La lavanderia e il discernimento: il giudizio funzionale

La lavanderia e il discernimento: il giudizio funzionale

Il discernimento, come la pazienza, sembra essere una qualità essenziale in disuso tra gli adulti. Ecchessarà mai questo discernimento! Pare un termine antico e obsoleto, spesso confuso con il giudizio nella sua connotazione negativa.  Per esempio, in quella estensione di critica non richiesta e affrettata che separa il giusto dispensato dall’alto, dallo sbagliato che non solo stai facendo ma che sei. È il far notare un’azione, magari poco appropriata, con quella malcelata accusa che tu, proprio tu, sei sbagliato.

Se guardiamo bene, questo fenomeno accade ripetutamente nel nostro dialogo interiore creando condizioni di automatica sofferenza. Alcuni lo chiamano il cane che abbia, quello che comunque ti muovi (e sei), sbagli. O quello che appena ricevi una gratificazione e un riconoscimento, ti loda e t’imbroda.

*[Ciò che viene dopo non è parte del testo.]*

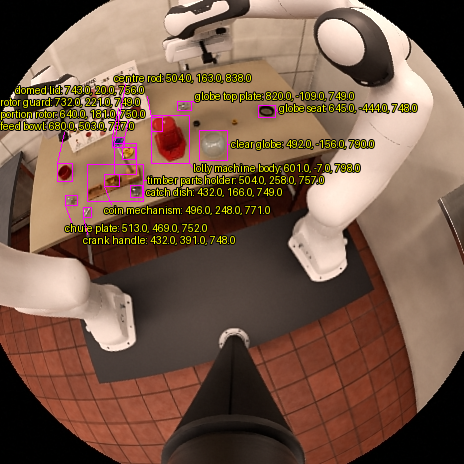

Il fatto che qualcosa è andato storto non implica che dobbiamo arrogarci il diritto di auto giudicarci storti. Questa capacità di distinguere è discernimento.
Nel suo significato etimologico, infatti, il discernimento richiama il saper distinguere, valutare con buon senso. Una capacità naturale, almeno dai tempi in cui per es., avendo scoperto che il fuoco brucia, abbiamo smesso con leggerezza di metterci le mani a contatto, senza tuttavia condannarlo.

Abitati come siamo – i più, non tutti – da giudizi inanellati su questo e su quello e, contemporaneamente, da i tanti moniti (giudizi?) sul fatto che giudicare non va bene, è separante, è poco spirituale etc. etc… pecchiamo in capacità di distinguere, valutare con fermezza, finendo col soffrire come cani. Sarebbe più appropriato dire, come umani. Il cane che non riflette, soffre magari sul momento, ma in seguito non si auto-commisera. Tuttavia non possiede capacità di discernimento, al punto da faticare a distinguere la merda da un cibo più consono.

Il discernimento è una qualità di giudizio da non confondere con la critica gratuita. Più che distruttiva in sé è spesso appesantita da quel “luogo” – e attitudine – da cui veniamo quando giudichiamo (difensivo, dimostrativo, comparativo, che la sa più lunga, dispregiativo…).

Distinguere il caldo dal freddo non richiede in automatico di lodare il primo per il suo carezzevole beneficio e di accusare il secondo per la sua gelida perfidia. In uno stato d’infiammazione, lodi e accuse si rovesciano: il primo sarà infuocata perfidia e il secondo carezzevole beneficio. Quella di confondere il distinguere con il giudicare – creare separazione, allontanare “per sempre”, scacciare dal cuore…  è una vecchia, antica, abitudine del cervello. Un’abitudine per quanto possa apparire tale non è la realtà (ultima).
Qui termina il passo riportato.